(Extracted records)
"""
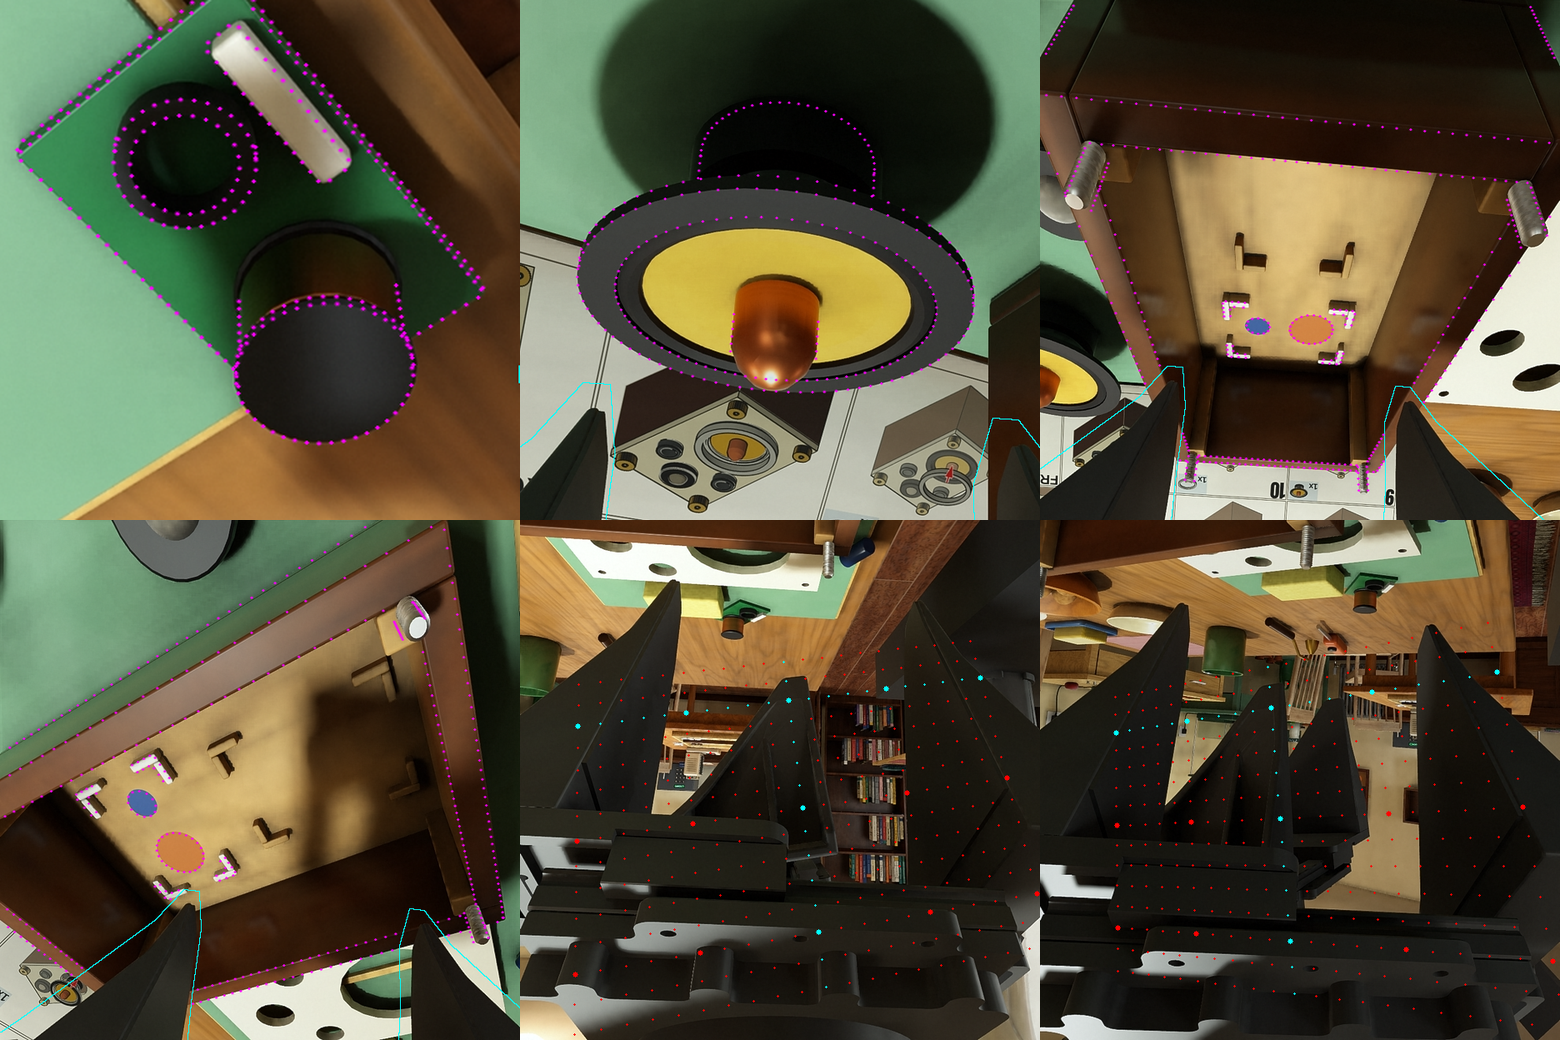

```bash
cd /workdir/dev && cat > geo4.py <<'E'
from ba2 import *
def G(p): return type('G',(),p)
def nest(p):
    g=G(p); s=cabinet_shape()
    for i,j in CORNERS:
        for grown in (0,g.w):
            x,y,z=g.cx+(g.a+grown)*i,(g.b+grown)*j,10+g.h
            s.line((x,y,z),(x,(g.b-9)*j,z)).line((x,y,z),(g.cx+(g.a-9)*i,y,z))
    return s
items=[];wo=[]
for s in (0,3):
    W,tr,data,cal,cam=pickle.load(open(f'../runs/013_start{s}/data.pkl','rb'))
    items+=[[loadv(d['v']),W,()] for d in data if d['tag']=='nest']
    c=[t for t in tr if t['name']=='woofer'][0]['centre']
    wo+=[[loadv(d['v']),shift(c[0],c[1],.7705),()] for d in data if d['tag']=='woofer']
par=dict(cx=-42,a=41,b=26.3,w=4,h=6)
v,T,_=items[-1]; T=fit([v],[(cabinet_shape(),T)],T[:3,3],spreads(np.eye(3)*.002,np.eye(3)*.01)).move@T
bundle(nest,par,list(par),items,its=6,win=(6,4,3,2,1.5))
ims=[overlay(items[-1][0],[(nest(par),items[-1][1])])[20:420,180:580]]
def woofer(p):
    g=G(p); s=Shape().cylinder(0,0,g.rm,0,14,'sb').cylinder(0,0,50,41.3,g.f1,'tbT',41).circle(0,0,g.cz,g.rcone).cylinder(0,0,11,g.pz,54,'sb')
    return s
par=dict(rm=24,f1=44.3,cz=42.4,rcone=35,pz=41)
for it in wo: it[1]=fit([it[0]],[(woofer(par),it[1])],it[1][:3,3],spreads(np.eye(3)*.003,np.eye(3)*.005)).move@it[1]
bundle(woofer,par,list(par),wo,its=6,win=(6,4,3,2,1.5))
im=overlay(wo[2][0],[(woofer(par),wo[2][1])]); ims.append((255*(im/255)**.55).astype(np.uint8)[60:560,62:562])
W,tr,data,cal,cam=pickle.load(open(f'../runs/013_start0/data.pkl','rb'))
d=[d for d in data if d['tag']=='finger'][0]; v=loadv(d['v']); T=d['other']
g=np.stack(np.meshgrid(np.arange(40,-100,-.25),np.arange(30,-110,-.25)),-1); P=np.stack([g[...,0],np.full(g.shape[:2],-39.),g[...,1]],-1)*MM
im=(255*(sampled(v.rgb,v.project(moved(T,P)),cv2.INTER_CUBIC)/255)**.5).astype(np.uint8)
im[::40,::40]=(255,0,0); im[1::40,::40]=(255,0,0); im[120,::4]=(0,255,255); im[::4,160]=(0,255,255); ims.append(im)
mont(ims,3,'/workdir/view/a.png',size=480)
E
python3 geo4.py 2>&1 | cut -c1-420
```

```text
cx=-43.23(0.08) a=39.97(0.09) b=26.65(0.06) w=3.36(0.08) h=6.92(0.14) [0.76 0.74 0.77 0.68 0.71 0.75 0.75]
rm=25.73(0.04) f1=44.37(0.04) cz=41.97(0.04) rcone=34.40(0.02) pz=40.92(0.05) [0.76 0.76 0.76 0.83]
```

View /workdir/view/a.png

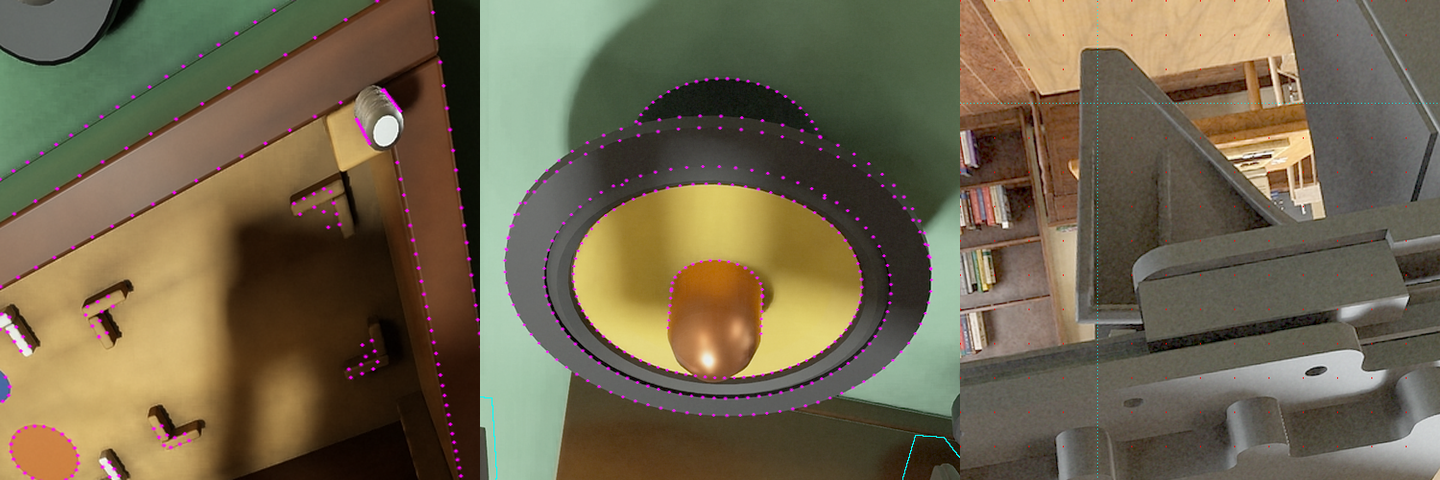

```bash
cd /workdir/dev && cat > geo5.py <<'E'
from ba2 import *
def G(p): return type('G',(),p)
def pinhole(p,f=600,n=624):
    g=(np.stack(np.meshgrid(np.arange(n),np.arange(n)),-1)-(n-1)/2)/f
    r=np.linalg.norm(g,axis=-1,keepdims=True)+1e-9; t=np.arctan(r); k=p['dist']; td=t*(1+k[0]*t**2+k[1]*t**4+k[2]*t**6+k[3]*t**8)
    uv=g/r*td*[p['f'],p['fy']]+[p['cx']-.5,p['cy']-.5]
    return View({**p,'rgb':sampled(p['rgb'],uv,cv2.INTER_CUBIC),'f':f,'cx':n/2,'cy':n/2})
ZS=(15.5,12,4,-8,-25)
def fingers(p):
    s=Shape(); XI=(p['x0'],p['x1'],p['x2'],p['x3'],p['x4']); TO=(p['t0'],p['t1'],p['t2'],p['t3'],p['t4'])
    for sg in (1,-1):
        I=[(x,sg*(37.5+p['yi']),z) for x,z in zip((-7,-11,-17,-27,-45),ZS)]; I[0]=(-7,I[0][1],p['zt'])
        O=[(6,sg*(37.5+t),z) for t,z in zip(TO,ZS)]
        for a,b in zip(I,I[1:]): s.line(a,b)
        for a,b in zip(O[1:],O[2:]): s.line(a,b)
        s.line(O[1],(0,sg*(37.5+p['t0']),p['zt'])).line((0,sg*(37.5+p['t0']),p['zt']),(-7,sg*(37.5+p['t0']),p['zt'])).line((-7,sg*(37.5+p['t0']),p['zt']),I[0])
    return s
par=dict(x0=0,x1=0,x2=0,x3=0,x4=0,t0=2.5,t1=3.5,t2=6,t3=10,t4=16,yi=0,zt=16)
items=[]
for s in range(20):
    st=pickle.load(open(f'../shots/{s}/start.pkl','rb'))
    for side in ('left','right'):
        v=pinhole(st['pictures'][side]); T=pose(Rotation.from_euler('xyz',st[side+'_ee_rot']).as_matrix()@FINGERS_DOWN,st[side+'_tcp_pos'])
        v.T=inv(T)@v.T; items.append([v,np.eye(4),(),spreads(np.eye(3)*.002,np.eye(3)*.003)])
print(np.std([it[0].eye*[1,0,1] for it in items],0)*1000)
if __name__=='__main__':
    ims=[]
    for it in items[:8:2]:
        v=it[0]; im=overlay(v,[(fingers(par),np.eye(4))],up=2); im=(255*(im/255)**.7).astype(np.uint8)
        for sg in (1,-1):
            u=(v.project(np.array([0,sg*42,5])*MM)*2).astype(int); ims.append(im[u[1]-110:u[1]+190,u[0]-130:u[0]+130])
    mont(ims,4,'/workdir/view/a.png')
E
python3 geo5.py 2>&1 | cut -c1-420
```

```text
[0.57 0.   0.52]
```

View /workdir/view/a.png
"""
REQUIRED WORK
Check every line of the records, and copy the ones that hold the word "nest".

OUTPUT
def nest(p):
    items+=[[loadv(d['v']),W,()] for d in data if d['tag']=='nest']
bundle(nest,par,list(par),items,its=6,win=(6,4,3,2,1.5))
ims=[overlay(items[-1][0],[(nest(par),items[-1][1])])[20:420,180:580]]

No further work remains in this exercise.